Lebanon — A Dartmouth-Hitchcock Medical Center anesthesiologist accused of stealing powerful pain drugs for his personal use and falsifying medical records has voluntarily stopped practicing medicine and entered a program for doctors with addiction, alcohol and other behavioral problems.
Dr. Christopher Manfred’s agreement, on Jan. 31, to seek treatment came one day after the New Hampshire Board of Medicine invoked a law applicable “in cases involving imminent danger to life or health” and suspended the medical license he had been issued in 2010.
A day later Manfred agreed voluntarily to stop writing prescriptions or treating patients, but did not admit to violating state law. Messages left for Manfred and his attorney, Cinde Warmington of the Concord firm of Shaheen and Gordon, were not returned.
The agreement resolved a case that opened with allegations that Manfred had taken hydromorphone, a semi-synthetic opioid derived from morphine, from the hospital and altered patient records to hide his actions.
Those allegations came after a routine audit by managers of DHMC’s pharmacy found a “statistically higher utilization of hydromorphone” by a doctor who was later identified as Manfred, according to the board’s order. On Jan. 23, Manfred “admitted to diverting ‘a few vials’ for his personal use and falsifying records to hide his actions,” according to the order.

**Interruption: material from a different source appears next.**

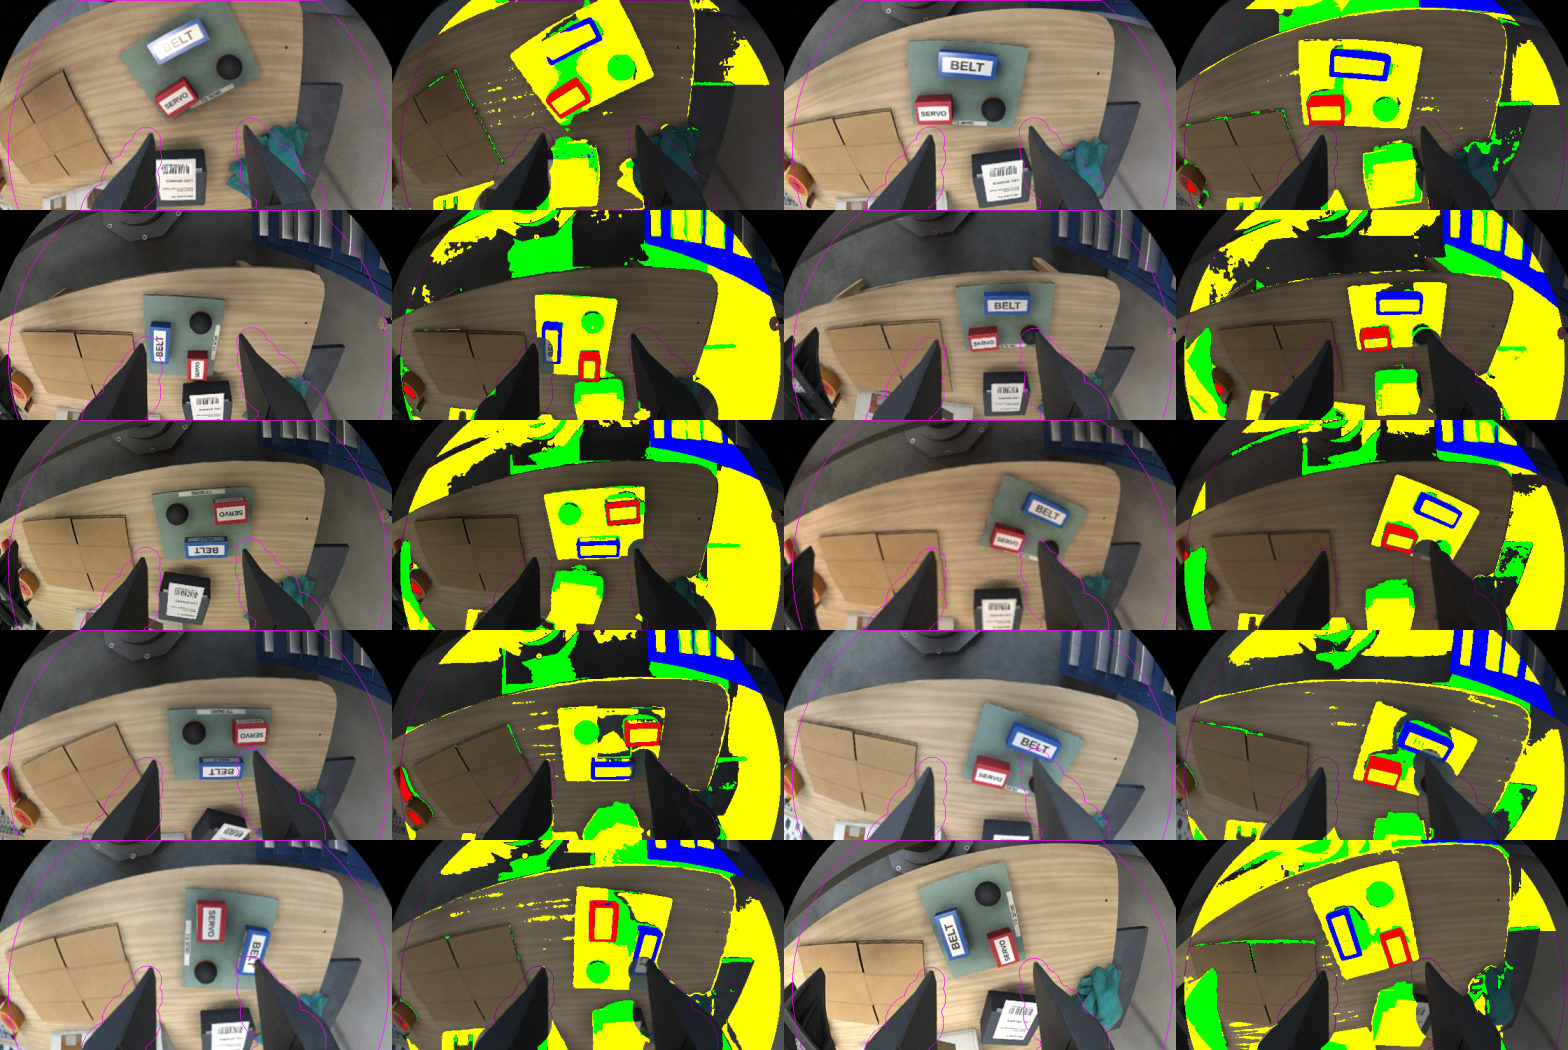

Pharmacy managers later determined that since September, Manfred had taken 166 vials from the hospital.
New Hampshire has about 4,000 professionally active doctors, according to the Kaiser Family Foundation, a nonprofit health issues analyst. In fiscal 2015, the state Board of Medicine, which oversees the state’s licensed physicians, closed 436 “matters,” including 17 in which it took disciplinary actions including nine settlement agreements, three practice restrictions and two license suspensions.
To settle his case, Manfred agreed to enter into a contract with the New Hampshire Professionals Health Program, a nonprofit organization in Amherst that oversees treatment and arranges drug testing for physicians, physicians’ assistants, dentists, pharmacists and veterinarians.
Manfred, who graduated from the University of New Jersey medical school in 2008 and completed a residency at D-H in 2010, won’t be alone.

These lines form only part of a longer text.